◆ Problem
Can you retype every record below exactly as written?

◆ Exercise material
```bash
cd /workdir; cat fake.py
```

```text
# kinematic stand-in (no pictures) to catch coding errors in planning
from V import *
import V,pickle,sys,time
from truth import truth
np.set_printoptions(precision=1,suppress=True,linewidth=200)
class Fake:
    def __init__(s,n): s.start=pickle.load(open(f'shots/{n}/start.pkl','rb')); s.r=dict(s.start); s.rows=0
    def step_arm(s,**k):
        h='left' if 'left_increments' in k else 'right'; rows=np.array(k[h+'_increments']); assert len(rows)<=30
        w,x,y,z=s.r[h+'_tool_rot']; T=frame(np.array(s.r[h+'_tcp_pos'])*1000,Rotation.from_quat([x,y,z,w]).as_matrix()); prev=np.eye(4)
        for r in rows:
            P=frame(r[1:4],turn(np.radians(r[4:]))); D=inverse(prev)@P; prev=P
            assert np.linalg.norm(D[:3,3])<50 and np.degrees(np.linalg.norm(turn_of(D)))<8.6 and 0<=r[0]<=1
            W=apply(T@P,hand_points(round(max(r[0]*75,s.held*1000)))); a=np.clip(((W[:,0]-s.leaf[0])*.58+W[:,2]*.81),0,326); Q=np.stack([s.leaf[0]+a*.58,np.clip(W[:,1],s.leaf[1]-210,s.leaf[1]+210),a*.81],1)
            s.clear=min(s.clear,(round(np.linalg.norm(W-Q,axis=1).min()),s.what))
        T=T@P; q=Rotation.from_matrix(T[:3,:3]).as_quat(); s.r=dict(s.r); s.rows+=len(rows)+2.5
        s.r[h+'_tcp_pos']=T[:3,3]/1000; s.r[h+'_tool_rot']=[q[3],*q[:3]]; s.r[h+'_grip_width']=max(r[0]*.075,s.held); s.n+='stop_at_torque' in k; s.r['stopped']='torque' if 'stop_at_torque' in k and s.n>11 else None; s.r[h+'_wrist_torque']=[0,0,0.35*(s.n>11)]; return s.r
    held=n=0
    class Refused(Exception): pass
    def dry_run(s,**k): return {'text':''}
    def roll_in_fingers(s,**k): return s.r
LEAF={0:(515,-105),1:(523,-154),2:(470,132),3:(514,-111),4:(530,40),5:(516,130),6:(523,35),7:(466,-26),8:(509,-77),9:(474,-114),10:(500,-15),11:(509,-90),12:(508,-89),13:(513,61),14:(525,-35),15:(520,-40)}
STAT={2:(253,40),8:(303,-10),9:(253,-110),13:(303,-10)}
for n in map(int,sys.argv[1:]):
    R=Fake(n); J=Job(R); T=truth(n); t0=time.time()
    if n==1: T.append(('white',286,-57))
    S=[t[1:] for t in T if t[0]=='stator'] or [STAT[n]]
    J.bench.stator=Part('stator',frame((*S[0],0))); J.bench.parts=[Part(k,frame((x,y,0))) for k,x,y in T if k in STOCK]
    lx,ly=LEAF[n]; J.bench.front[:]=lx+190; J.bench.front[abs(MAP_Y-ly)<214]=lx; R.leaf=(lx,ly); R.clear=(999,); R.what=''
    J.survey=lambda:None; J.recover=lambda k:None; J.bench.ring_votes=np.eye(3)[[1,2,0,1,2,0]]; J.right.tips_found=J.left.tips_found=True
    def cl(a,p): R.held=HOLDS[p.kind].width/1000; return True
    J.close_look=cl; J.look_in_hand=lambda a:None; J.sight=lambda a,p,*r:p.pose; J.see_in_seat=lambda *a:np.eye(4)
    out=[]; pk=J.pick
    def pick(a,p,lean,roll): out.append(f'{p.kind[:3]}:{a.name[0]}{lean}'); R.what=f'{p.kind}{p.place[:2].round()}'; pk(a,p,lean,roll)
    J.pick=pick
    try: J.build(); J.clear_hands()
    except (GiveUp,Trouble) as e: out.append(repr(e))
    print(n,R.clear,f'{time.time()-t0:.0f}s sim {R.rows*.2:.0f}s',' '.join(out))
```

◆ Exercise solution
```bash
cd /workdir; cat fake.py
```

```text
# kinematic stand-in (no pictures) to catch coding errors in planning
from V import *
import V,pickle,sys,time
from truth import truth
np.set_printoptions(precision=1,suppress=True,linewidth=200)
class Fake:
    def __init__(s,n): s.start=pickle.load(open(f'shots/{n}/start.pkl','rb')); s.r=dict(s.start); s.rows=0
    def step_arm(s,**k):
        h='left' if 'left_increments' in k else 'right'; rows=np.array(k[h+'_increments']); assert len(rows)<=30
        w,x,y,z=s.r[h+'_tool_rot']; T=frame(np.array(s.r[h+'_tcp_pos'])*1000,Rotation.from_quat([x,y,z,w]).as_matrix()); prev=np.eye(4)
        for r in rows:
            P=frame(r[1:4],turn(np.radians(r[4:]))); D=inverse(prev)@P; prev=P
            assert np.linalg.norm(D[:3,3])<50 and np.degrees(np.linalg.norm(turn_of(D)))<8.6 and 0<=r[0]<=1
            W=apply(T@P,hand_points(round(max(r[0]*75,s.held*1000)))); a=np.clip(((W[:,0]-s.leaf[0])*.58+W[:,2]*.81),0,326); Q=np.stack([s.leaf[0]+a*.58,np.clip(W[:,1],s.leaf[1]-210,s.leaf[1]+210),a*.81],1)
            s.clear=min(s.clear,(round(np.linalg.norm(W-Q,axis=1).min()),s.what))
        T=T@P; q=Rotation.from_matrix(T[:3,:3]).as_quat(); s.r=dict(s.r); s.rows+=len(rows)+2.5
        s.r[h+'_tcp_pos']=T[:3,3]/1000; s.r[h+'_tool_rot']=[q[3],*q[:3]]; s.r[h+'_grip_width']=max(r[0]*.075,s.held); s.n+='stop_at_torque' in k; s.r['stopped']='torque' if 'stop_at_torque' in k and s.n>11 else None; s.r[h+'_wrist_torque']=[0,0,0.35*(s.n>11)]; return s.r
    held=n=0
    class Refused(Exception): pass
    def dry_run(s,**k): return {'text':''}
    def roll_in_fingers(s,**k): return s.r
LEAF={0:(515,-105),1:(523,-154),2:(470,132),3:(514,-111),4:(530,40),5:(516,130),6:(523,35),7:(466,-26),8:(509,-77),9:(474,-114),10:(500,-15),11:(509,-90),12:(508,-89),13:(513,61),14:(525,-35),15:(520,-40)}
STAT={2:(253,40),8:(303,-10),9:(253,-110),13:(303,-10)}
for n in map(int,sys.argv[1:]):
    R=Fake(n); J=Job(R); T=truth(n); t0=time.time()
    if n==1: T.append(('white',286,-57))
    S=[t[1:] for t in T if t[0]=='stator'] or [STAT[n]]
    J.bench.stator=Part('stator',frame((*S[0],0))); J.bench.parts=[Part(k,frame((x,y,0))) for k,x,y in T if k in STOCK]
    lx,ly=LEAF[n]; J.bench.front[:]=lx+190; J.bench.front[abs(MAP_Y-ly)<214]=lx; R.leaf=(lx,ly); R.clear=(999,); R.what=''
    J.survey=lambda:None; J.recover=lambda k:None; J.bench.ring_votes=np.eye(3)[[1,2,0,1,2,0]]; J.right.tips_found=J.left.tips_found=True
    def cl(a,p): R.held=HOLDS[p.kind].width/1000; return True
    J.close_look=cl; J.look_in_hand=lambda a:None; J.sight=lambda a,p,*r:p.pose; J.see_in_seat=lambda *a:np.eye(4)
    out=[]; pk=J.pick
    def pick(a,p,lean,roll): out.append(f'{p.kind[:3]}:{a.name[0]}{lean}'); R.what=f'{p.kind}{p.place[:2].round()}'; pk(a,p,lean,roll)
    J.pick=pick
    try: J.build(); J.clear_hands()
    except (GiveUp,Trouble) as e: out.append(repr(e))
    print(n,R.clear,f'{time.time()-t0:.0f}s sim {R.rows*.2:.0f}s',' '.join(out))
```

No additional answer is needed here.